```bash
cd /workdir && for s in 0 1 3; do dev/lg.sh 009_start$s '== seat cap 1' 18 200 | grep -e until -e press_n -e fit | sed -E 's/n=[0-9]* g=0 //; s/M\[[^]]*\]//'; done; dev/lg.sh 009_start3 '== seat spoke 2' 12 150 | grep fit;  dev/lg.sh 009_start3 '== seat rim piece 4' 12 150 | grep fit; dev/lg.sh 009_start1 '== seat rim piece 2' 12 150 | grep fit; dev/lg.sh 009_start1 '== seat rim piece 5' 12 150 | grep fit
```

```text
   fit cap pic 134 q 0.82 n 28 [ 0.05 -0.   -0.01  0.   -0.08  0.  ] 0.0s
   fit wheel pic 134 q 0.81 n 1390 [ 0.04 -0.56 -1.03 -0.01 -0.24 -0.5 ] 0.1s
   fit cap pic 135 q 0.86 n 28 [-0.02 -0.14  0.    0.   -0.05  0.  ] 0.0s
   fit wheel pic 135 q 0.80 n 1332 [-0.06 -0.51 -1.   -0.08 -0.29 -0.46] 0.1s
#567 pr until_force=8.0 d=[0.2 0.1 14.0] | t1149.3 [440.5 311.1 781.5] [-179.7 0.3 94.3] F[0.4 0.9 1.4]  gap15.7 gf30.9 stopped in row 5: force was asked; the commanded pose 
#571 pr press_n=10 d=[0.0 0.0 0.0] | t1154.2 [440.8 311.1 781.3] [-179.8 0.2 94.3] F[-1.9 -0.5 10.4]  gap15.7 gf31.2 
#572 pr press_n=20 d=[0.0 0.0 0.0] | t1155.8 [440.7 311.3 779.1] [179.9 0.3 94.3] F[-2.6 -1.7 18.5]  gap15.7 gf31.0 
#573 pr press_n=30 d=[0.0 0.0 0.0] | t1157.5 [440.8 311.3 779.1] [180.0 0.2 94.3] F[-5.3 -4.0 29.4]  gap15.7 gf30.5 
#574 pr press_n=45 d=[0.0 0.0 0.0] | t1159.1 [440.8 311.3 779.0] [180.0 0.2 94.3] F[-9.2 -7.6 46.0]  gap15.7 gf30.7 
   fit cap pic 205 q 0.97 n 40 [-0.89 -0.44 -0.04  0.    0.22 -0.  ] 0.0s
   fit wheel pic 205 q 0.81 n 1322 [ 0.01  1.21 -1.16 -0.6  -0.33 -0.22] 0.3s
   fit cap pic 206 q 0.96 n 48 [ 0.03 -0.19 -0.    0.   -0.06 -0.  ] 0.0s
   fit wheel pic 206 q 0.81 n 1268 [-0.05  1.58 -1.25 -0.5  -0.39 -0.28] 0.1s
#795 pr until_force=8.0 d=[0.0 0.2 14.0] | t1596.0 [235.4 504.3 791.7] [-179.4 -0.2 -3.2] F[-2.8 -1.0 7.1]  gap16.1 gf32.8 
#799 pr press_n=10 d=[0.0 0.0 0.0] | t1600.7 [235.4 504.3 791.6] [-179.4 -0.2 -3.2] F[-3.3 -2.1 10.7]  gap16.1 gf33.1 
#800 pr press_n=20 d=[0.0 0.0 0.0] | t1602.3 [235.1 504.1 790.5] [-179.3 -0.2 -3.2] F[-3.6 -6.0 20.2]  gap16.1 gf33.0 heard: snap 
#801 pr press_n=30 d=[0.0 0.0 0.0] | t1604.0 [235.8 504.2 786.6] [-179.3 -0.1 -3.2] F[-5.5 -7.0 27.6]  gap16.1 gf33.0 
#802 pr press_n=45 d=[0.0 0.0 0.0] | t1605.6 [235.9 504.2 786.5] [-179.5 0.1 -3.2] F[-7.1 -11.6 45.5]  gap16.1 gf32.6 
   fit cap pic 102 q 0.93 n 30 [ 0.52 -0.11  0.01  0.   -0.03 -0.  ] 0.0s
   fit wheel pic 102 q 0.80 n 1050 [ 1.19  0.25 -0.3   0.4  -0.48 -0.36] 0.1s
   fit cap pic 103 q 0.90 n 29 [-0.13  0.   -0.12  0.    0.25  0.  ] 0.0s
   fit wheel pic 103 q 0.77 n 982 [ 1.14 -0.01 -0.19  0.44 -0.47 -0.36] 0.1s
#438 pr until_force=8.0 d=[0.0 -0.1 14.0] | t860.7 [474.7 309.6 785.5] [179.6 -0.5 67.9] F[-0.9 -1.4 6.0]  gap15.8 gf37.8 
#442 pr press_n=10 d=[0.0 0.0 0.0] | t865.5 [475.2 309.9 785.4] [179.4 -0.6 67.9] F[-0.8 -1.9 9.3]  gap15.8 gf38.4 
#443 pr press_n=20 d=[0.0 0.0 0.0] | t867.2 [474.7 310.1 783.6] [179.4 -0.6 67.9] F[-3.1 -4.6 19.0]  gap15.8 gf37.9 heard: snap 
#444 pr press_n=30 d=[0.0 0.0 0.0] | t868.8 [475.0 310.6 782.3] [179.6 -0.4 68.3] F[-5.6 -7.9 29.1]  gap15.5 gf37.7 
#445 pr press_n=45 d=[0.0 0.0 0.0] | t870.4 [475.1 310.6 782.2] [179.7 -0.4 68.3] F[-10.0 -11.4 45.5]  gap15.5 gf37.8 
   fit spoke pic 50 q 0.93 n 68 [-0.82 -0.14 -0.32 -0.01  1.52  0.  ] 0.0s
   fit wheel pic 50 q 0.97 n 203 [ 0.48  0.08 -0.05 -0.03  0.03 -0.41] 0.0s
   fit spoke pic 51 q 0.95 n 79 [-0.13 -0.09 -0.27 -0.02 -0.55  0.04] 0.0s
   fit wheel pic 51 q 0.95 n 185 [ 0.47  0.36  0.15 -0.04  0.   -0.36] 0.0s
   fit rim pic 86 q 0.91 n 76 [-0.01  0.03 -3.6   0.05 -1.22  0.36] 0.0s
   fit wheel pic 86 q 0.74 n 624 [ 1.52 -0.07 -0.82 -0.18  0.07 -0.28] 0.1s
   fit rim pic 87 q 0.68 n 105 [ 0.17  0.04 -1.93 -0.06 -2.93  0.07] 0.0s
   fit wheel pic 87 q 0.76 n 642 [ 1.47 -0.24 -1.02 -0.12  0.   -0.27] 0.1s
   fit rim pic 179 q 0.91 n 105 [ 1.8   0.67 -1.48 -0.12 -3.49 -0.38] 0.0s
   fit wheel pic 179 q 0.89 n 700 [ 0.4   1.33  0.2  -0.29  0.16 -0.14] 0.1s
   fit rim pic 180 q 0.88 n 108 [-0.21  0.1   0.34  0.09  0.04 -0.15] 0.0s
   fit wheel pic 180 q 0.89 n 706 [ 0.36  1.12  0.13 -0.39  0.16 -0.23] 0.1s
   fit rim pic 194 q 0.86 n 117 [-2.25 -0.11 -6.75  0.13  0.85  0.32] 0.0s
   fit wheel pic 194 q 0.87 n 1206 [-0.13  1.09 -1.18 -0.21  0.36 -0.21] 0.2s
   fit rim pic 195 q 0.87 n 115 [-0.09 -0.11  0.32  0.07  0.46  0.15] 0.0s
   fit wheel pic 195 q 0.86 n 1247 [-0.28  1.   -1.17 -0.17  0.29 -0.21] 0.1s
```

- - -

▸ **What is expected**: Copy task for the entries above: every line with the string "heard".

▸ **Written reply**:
#800 pr press_n=20 d=[0.0 0.0 0.0] | t1602.3 [235.1 504.1 790.5] [-179.3 -0.2 -3.2] F[-3.6 -6.0 20.2]  gap16.1 gf33.0 heard: snap 
#443 pr press_n=20 d=[0.0 0.0 0.0] | t867.2 [474.7 310.1 783.6] [179.4 -0.6 67.9] F[-3.1 -4.6 19.0]  gap15.8 gf37.9 heard: snap 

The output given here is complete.